Projekt nowelizacji ustawy o Krajowej Radzie Sądownictwa jest gotowy do uchwalenia. Najprawdopodobniej dojdzie do tego w piątek. W nocy ze środy na czwartek sejmowa Komisja Sprawiedliwości i Praw Człowieka przyjęła ponad 20 poprawek, głównie Prawa i Sprawiedliwości, do prezydenckiego projektu. Do projektu złożono łącznie 23 poprawki, w tym 11 PiS. Komisja poparła 10 poprawek PiS. Najważniejsza pozytywnie zarekomendowana spośród nich przewiduje wykreślenie wcześniejszej poprawki tego klubu, że kandydatów do KRS mogłyby zgłaszać m.in. grupy 25 prokuratorów, adwokatów, radców prawnych i notariuszy. Komisja negatywnie zaopiniowała 10 poprawek złożonych przez kluby opozycyjne i jedną PiS. Dwie poprawki Klubu Kukiz'15 zostały wycofane przed głosowaniem.

Co jeszcze się zmieni? Wspólna kadencja nowych członków Rady rozpocznie się następnego dnia po ich wyborze. Wówczas też wygasną kadencję obecnych sędziów – członków KRS (wielu konstytucjonalistów uważa, że jest to zapis sprzeczny z konstytucją). Jest on efektem jednej z przyjętych poprawek posłów PiS. Kolejna rekomendowana do przyjęcia zmiana dotyczy etapu zgłoszenia kandydata na sędziego – członka KRS. Jeśli sędzia nie przygotuje informacji na temat dorobku orzeczniczego (w tym doniosłe społecznie lub precedensowe orzeczenia), marszałek Sejmu odmówi przyjęcia jego zgłoszenia. Za sprawą kolejnej poprawki (sejmowa Komisja Sprawiedliwości i Praw Człowieka jest za jej przyjęciem) jej obrady będą transmitowane przez internet. Wyjątkiem od tej zasady jest uchwała Rady o wyłączeniu jawności posiedzenia w całości lub części. Powód?

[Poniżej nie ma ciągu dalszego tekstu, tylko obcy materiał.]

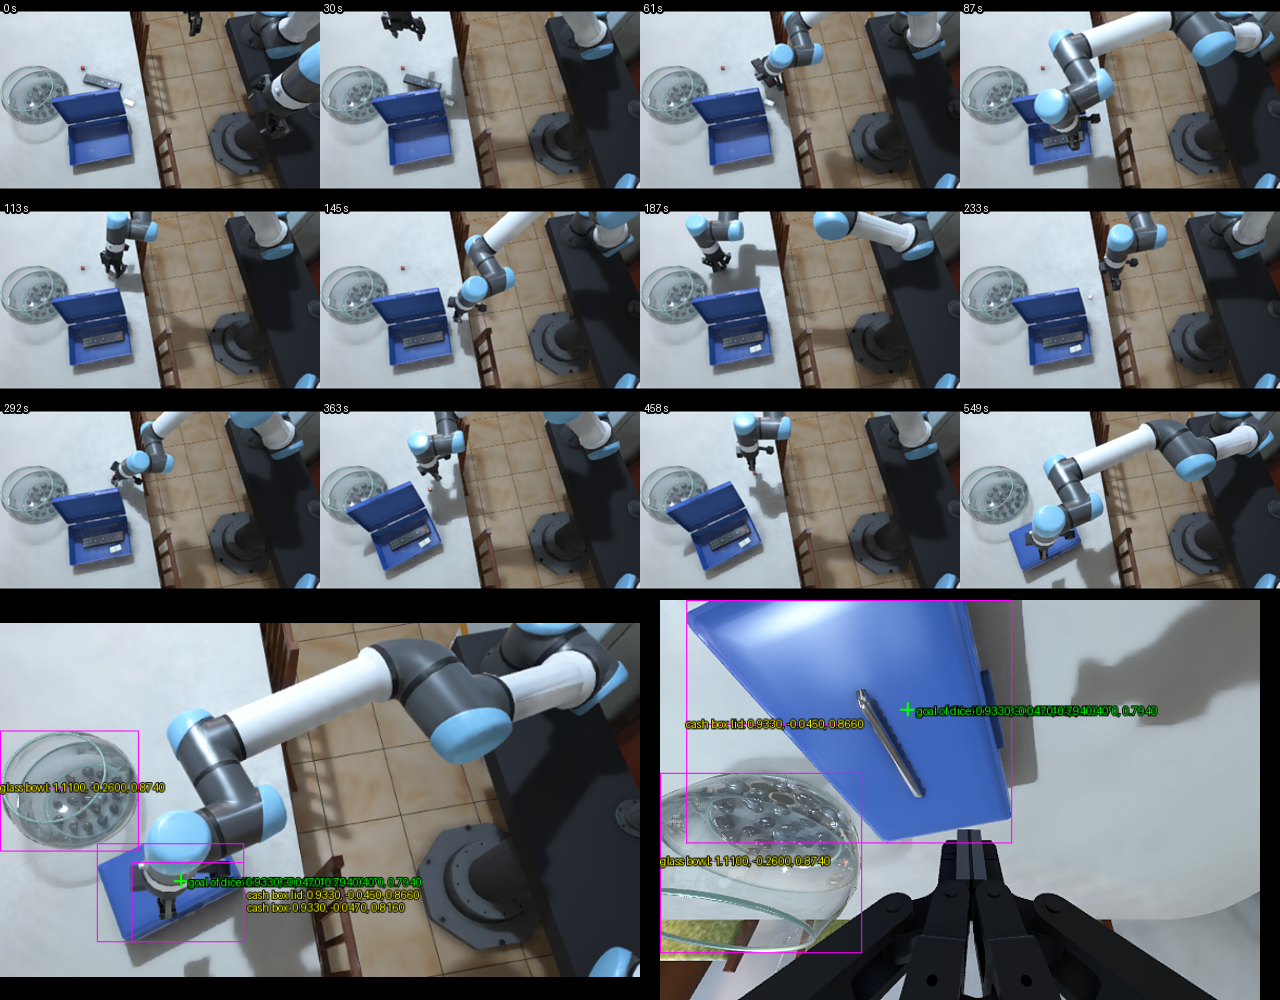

Ważny interes prywatny.

Z kolei sprawy indywidualne dotyczące powołania do pełnienia urzędu na stanowisku sędziego lub asesora sądowego wszczęte i niezakończone podjęciem przez KRS uchwały przed dniem wejścia w życie tej ustawy Rada rozpatrzy ponownie już na podstawie nowych przepisów. Dzisiejszy regulamin Rady zachowa ważność do czasu wydania nowego, nie dłużej jednak niż przez rok. Prezydent złożył projekt zmian w KRS w końcu września. W lipcu zawetował ustawę o KRS, wytykając im m.in. częściową niekonstytucyjność.